Abstract

Abstract Gold and scheelite bearing quartz veins in Otago Schist at Barewood, eastern Otago, are located in a regional scale zone of faults, which is traceable for at least 20 km along strike. Individual mineralised faults in the zone can be mapped up to 10 km along their northwest strike. The faults have been normal faults since their inception. Early movement involved warping of adjacent schistosity up to 5 m from the faults, and shearing of the schist in the faults, which dip about 50° northeast. Later movement was entirely brittle, and was characterised by some shears and a set of steeply dipping (up to 80° northeast and southwest) conjugate fractures. Minor late‐stage movement occurred along moderately northeast dipping shears.

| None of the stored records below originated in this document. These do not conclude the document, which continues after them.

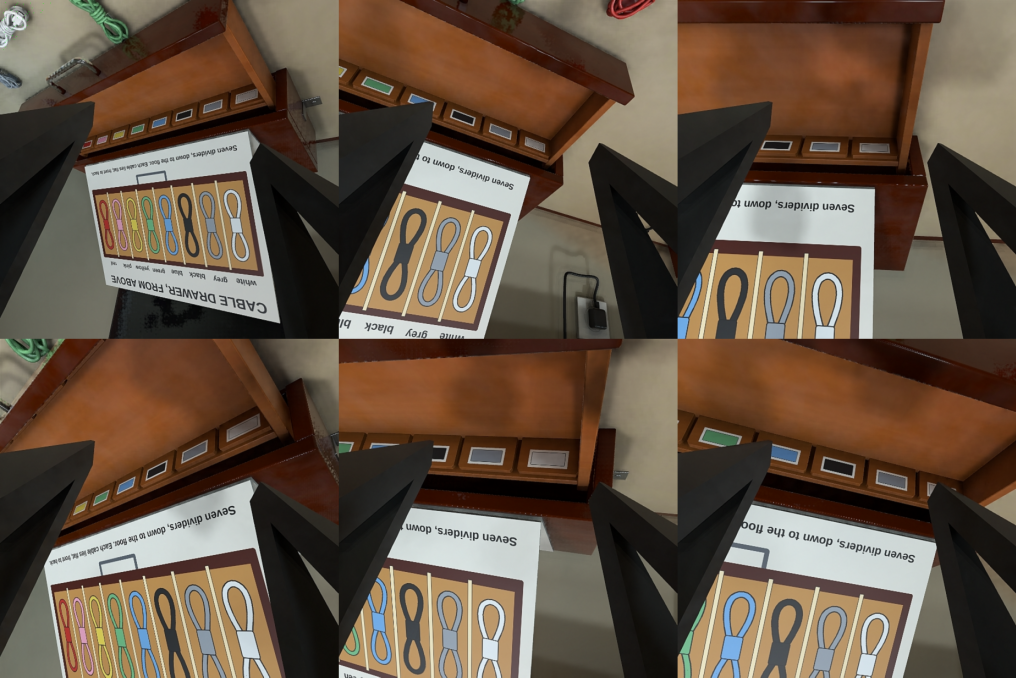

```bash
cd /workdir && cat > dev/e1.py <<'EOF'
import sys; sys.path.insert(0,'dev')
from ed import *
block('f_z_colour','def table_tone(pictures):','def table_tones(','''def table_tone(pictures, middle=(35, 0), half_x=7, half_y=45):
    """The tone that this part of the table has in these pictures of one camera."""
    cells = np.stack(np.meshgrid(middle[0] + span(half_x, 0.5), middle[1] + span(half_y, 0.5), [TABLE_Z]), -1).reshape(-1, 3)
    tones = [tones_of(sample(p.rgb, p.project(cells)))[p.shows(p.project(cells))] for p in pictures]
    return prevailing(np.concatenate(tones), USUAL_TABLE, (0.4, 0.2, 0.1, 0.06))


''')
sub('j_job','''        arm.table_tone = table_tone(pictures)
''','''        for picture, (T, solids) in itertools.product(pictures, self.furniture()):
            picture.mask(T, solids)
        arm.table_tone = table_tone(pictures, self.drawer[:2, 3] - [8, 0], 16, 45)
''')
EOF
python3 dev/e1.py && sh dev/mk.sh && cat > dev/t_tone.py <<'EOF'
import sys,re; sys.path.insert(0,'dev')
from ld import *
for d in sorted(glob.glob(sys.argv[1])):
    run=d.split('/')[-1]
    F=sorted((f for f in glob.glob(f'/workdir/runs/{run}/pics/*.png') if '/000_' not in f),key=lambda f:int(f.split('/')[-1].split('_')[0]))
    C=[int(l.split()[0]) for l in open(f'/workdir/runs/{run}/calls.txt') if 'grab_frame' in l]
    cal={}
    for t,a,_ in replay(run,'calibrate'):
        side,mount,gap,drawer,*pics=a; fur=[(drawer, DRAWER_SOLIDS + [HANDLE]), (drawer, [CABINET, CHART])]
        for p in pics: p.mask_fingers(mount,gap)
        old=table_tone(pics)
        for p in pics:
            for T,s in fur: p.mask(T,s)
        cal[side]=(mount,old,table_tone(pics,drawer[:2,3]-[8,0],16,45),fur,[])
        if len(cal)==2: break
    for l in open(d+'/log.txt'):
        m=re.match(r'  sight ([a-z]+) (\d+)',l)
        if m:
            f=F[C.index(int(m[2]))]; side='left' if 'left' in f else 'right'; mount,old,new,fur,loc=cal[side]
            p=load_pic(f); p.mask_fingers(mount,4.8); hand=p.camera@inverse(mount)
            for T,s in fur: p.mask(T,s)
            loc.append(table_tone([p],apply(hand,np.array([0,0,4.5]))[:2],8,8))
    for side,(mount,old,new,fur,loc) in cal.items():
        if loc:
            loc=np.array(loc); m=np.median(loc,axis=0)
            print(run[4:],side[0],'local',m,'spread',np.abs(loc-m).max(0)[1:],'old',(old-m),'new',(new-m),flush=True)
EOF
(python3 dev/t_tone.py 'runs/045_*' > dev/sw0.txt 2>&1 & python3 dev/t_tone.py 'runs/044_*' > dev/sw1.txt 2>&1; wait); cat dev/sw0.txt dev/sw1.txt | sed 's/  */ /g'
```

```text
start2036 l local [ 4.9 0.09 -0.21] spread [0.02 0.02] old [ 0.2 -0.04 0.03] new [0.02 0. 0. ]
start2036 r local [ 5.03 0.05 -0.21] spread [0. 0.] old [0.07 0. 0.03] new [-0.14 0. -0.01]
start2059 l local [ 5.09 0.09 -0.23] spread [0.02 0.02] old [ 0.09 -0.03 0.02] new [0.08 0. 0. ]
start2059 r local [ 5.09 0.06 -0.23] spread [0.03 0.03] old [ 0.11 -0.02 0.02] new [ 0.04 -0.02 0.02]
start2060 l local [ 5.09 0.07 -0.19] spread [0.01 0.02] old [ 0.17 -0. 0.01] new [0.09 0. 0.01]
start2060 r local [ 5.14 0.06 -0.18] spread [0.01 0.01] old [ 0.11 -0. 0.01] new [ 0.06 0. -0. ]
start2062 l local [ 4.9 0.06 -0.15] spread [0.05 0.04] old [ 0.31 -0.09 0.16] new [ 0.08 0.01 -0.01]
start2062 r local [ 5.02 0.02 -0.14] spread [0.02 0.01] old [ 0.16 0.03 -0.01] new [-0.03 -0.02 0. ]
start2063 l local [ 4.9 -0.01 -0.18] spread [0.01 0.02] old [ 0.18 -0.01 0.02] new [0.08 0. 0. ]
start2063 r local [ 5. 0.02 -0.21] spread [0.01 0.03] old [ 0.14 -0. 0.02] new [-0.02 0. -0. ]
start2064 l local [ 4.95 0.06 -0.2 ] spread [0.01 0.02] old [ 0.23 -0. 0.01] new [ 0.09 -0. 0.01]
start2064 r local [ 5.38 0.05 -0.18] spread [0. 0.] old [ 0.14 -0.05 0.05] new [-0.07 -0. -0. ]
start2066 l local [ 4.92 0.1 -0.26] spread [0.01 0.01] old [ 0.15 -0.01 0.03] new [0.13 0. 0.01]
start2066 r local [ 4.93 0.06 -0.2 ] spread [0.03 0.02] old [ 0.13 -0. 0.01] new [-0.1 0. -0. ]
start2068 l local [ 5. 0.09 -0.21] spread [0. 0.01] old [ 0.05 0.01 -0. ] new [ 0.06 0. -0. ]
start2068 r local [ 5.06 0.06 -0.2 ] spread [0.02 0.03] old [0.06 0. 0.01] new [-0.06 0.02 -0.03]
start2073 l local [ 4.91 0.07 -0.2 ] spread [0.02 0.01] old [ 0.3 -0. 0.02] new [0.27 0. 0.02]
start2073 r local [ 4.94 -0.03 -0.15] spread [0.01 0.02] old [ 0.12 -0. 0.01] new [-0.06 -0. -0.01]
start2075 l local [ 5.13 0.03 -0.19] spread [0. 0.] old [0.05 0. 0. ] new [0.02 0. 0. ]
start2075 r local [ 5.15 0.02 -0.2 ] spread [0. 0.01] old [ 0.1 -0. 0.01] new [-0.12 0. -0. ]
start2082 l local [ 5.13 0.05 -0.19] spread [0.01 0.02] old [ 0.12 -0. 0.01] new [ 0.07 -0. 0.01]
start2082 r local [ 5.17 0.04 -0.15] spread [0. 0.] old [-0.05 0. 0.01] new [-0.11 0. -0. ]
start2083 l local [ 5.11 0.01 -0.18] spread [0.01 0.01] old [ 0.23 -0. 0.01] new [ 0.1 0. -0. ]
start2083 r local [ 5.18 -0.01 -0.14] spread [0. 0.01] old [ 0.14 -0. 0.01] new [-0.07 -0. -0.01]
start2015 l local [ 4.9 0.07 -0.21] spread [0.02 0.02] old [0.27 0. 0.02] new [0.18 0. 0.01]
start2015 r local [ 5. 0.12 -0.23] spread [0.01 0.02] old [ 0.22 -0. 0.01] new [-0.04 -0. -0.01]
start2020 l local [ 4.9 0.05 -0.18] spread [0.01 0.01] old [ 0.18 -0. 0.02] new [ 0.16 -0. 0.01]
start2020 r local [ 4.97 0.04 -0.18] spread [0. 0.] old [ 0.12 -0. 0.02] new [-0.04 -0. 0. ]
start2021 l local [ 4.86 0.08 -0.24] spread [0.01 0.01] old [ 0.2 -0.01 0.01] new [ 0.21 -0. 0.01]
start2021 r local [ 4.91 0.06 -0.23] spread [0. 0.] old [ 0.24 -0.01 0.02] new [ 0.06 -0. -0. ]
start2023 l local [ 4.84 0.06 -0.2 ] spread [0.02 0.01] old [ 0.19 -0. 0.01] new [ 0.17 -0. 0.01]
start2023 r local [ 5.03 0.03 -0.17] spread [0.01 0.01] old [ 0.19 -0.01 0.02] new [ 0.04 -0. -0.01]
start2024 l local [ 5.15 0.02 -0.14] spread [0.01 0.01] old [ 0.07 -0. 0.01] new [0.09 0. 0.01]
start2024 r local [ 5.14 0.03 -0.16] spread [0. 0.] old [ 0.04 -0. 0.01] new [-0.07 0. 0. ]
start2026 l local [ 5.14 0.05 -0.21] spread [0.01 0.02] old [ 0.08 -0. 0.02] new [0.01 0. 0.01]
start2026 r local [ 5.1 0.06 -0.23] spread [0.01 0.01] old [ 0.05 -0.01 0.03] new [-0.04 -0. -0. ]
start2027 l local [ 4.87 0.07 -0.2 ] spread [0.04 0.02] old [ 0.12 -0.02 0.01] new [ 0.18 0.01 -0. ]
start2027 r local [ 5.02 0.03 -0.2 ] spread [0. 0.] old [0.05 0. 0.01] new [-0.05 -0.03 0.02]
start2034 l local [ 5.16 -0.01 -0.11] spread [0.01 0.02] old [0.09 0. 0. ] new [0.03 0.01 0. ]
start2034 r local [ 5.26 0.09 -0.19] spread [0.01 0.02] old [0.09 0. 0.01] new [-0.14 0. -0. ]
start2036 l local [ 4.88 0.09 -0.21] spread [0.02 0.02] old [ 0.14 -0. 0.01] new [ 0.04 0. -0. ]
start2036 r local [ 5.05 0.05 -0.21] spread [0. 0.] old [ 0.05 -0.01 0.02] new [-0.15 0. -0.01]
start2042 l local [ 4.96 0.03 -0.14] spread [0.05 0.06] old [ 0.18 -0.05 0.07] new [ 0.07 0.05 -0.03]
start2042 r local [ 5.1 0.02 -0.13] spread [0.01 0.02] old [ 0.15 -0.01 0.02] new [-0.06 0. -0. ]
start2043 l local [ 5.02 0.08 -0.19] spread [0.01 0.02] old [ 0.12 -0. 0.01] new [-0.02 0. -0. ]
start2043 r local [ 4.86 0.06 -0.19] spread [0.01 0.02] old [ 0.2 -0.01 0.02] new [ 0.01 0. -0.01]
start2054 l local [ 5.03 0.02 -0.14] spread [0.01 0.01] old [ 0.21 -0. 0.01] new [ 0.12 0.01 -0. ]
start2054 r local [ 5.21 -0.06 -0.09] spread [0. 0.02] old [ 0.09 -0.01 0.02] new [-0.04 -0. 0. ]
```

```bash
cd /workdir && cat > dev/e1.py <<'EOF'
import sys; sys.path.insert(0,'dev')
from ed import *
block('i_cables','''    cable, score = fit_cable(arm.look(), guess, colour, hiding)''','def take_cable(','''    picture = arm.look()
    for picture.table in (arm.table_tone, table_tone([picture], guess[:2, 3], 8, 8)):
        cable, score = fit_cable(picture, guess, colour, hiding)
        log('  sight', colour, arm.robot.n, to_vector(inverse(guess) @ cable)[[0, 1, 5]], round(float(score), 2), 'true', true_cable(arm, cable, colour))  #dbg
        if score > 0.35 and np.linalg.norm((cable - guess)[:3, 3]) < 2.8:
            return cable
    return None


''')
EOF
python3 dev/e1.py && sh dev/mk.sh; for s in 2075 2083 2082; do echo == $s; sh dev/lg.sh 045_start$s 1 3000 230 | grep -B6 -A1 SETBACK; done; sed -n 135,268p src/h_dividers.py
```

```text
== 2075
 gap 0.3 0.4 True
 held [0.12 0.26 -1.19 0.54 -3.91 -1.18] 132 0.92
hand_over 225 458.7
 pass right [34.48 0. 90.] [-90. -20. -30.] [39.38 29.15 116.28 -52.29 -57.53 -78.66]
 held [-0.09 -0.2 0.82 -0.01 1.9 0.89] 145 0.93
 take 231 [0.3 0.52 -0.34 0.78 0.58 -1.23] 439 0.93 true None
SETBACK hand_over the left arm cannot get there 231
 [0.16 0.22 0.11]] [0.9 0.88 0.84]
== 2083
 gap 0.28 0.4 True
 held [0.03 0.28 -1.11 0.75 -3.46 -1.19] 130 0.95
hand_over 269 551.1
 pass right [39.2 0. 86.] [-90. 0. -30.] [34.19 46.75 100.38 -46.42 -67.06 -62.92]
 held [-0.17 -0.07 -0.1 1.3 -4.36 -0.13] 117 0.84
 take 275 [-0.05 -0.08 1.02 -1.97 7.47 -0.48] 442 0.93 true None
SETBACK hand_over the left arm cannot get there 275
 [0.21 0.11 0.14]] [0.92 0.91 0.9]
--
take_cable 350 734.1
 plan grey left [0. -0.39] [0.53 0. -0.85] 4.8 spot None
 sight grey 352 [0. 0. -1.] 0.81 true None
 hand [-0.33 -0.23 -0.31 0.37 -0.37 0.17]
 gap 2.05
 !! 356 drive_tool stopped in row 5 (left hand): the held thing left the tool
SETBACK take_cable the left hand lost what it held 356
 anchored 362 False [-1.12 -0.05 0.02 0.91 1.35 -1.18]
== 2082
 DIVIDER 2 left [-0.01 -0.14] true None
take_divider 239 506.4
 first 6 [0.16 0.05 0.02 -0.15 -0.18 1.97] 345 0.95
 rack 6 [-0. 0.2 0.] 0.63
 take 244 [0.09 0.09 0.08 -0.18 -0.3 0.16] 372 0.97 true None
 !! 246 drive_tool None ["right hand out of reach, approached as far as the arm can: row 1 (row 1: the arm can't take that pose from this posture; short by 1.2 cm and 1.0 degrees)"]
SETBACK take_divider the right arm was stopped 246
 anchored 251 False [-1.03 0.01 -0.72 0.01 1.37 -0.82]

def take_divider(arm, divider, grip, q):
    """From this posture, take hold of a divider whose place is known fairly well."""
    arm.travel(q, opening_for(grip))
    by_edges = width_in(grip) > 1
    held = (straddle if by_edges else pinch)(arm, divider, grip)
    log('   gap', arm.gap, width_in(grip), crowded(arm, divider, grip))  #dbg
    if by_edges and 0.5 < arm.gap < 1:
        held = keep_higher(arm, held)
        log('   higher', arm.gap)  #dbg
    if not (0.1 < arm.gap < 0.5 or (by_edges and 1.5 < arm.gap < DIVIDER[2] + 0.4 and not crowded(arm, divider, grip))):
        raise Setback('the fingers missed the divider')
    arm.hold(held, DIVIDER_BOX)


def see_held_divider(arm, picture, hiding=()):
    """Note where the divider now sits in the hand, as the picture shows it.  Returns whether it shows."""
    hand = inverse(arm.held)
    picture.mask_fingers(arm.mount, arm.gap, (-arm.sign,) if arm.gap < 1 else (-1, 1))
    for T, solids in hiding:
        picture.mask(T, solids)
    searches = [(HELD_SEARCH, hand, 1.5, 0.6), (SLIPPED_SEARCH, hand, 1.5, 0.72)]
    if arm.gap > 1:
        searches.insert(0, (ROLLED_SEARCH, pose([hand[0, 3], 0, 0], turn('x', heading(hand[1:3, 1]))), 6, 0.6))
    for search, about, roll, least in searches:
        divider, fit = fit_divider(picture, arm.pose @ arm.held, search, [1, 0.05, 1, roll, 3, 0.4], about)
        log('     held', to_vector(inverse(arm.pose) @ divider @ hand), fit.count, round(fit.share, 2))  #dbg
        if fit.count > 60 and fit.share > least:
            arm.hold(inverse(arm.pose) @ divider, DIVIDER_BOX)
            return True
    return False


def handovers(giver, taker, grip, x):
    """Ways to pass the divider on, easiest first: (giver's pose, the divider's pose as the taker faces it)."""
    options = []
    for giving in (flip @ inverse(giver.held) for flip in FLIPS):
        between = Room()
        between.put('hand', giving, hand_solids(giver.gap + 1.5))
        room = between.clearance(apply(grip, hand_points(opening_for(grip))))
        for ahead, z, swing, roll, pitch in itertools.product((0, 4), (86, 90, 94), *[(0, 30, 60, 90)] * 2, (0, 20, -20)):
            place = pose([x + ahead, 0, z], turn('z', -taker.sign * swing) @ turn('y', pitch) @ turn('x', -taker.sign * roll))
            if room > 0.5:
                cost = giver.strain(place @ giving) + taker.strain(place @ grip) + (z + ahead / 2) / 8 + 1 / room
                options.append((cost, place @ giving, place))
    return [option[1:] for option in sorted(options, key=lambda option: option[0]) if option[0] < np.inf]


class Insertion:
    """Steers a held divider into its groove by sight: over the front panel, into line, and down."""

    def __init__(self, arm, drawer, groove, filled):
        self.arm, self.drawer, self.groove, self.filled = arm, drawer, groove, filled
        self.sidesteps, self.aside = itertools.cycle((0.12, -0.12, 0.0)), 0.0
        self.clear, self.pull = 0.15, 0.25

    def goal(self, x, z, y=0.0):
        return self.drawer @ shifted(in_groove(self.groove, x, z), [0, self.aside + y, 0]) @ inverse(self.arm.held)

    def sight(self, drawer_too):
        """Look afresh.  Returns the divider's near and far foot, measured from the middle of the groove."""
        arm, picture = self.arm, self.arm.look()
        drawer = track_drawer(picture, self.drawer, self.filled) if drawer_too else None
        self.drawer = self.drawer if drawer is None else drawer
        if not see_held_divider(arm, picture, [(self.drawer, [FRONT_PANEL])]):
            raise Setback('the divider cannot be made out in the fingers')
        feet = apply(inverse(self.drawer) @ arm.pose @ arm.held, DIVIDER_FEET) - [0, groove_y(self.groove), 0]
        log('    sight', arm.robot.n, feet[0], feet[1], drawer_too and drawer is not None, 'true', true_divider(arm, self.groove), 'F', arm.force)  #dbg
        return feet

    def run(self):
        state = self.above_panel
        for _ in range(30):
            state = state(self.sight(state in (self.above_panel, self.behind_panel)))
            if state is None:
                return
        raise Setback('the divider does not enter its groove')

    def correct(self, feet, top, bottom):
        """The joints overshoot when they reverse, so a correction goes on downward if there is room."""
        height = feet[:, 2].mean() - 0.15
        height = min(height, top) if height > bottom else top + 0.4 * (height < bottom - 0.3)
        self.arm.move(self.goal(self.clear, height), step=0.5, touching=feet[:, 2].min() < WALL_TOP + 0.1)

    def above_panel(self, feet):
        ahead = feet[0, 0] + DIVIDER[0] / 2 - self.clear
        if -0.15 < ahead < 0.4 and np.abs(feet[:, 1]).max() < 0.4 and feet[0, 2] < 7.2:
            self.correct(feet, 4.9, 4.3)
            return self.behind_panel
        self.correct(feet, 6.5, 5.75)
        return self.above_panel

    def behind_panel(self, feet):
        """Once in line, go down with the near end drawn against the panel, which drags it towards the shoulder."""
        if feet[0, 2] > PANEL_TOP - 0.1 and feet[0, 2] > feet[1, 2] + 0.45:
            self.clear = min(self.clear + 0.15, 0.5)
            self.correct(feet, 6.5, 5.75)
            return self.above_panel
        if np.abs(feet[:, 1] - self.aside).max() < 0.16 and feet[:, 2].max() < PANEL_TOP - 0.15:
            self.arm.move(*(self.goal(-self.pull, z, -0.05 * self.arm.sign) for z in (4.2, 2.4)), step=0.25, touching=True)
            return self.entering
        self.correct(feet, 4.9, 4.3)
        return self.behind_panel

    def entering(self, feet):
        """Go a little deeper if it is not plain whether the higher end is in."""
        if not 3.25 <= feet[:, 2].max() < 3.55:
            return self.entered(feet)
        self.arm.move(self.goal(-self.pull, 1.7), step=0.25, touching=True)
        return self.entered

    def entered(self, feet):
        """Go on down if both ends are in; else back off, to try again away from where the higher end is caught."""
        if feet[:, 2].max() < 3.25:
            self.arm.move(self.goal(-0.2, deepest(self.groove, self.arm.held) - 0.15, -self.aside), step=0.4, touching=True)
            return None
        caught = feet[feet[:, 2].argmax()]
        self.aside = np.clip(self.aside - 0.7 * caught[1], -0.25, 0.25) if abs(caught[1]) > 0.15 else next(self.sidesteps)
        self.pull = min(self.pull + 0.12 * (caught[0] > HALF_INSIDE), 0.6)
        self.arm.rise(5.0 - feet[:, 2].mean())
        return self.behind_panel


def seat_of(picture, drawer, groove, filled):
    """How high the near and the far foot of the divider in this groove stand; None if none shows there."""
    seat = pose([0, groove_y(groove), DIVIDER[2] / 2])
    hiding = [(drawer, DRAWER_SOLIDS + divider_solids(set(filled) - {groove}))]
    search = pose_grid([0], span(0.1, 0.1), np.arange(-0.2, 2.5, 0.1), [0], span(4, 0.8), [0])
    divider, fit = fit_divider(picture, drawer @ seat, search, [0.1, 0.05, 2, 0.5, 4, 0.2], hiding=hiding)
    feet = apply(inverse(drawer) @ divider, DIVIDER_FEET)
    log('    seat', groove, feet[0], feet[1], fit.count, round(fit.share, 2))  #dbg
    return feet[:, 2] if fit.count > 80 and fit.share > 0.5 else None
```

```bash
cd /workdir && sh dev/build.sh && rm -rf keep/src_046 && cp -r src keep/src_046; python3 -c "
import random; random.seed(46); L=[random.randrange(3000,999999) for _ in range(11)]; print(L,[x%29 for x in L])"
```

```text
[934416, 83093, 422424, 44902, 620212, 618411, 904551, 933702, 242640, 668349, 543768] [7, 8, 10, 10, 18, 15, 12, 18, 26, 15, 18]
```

Slickensides suggest that later stages of movement involved significant strike‐slip motion as well as a normal component. Two stages of quartz veins occur in many localities and both quartz vein types contain gold, scheelite, and sulphides. The early quartz veins are massive white quartz, which fills the fault zones. The later stage of quartz crosscuts early quartz or fills brittle fractures in adjacent variably sheared schist. Fluid inclusions in the early quartz have a density of c. 0.90 g/cm3 and a constant composition of about 1.6 wt% NaCl (equivalent). Later quartz fluid inclusions have densities between 0.82 and 0.90 g/cm3 and variable compositions between 0.5 and 2.8 wt% NaCl (equivalent). Mineralisation occurred during Cretaceous regional extension, and postdates the Hyde‐Macraes Shear Zone, which is a nearby major late‐metamorphic mineralised thrust system.